The new regulation, titled the Affordable Clean Energy Rule, is the most drastic effort by the Trump administration to protect coal-fired utilities to date. Unlike the Obama-era regulation, the new plan establishes no national emission targets. Instead, targets would be set by individual states, which are free to decide that no targets are necessary.

The EPA said energy markets are already converting from coal to less-expensive natural gas and other cleaner fuels and, over time, that process will lead to a cleaner environment. The EPA estimates that the market adaptation of cleaner fuels will cause carbon emissions to fall as much as 35% below 2005 levels by 2030. Environmentalists argue that this rate of reduction is too slow to prevent temperatures from rising more than 2 degrees Celsius above preindustrial levels. The scientific consensus is that staying below this threshold would mitigate the worst impacts of climate change.

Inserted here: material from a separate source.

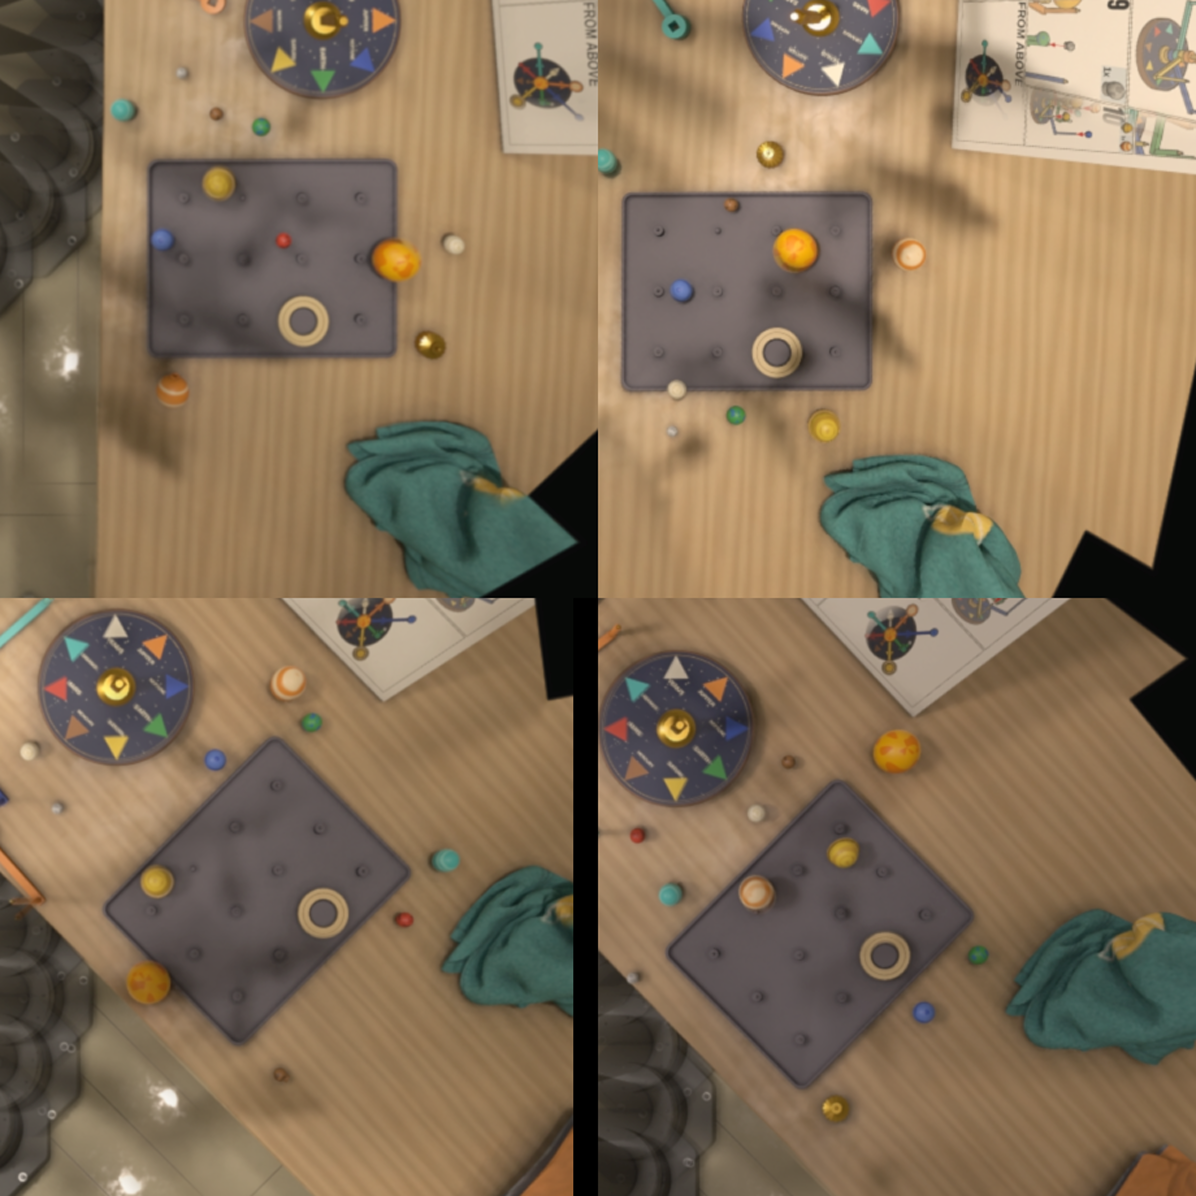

Since 1997, the percentage of U.S. electricity powered by coal has plummeted from 52% to less than 25%, causing major closures of coal mines and putting tens of thousands of coal miners out of work. Industry experts say that the trend is more the result of cheap natural gas than of regulation. 

The entire issue feeds into the broader, global discussion about the Paris Climate Accord of 2016. By agreeing to the accord, President Obama committed the United States to significantly reduce its carbon emissions by 2025. President Trump, who campaigned against the accord, pulled the U.S. out of the accord in the early months after assuming office.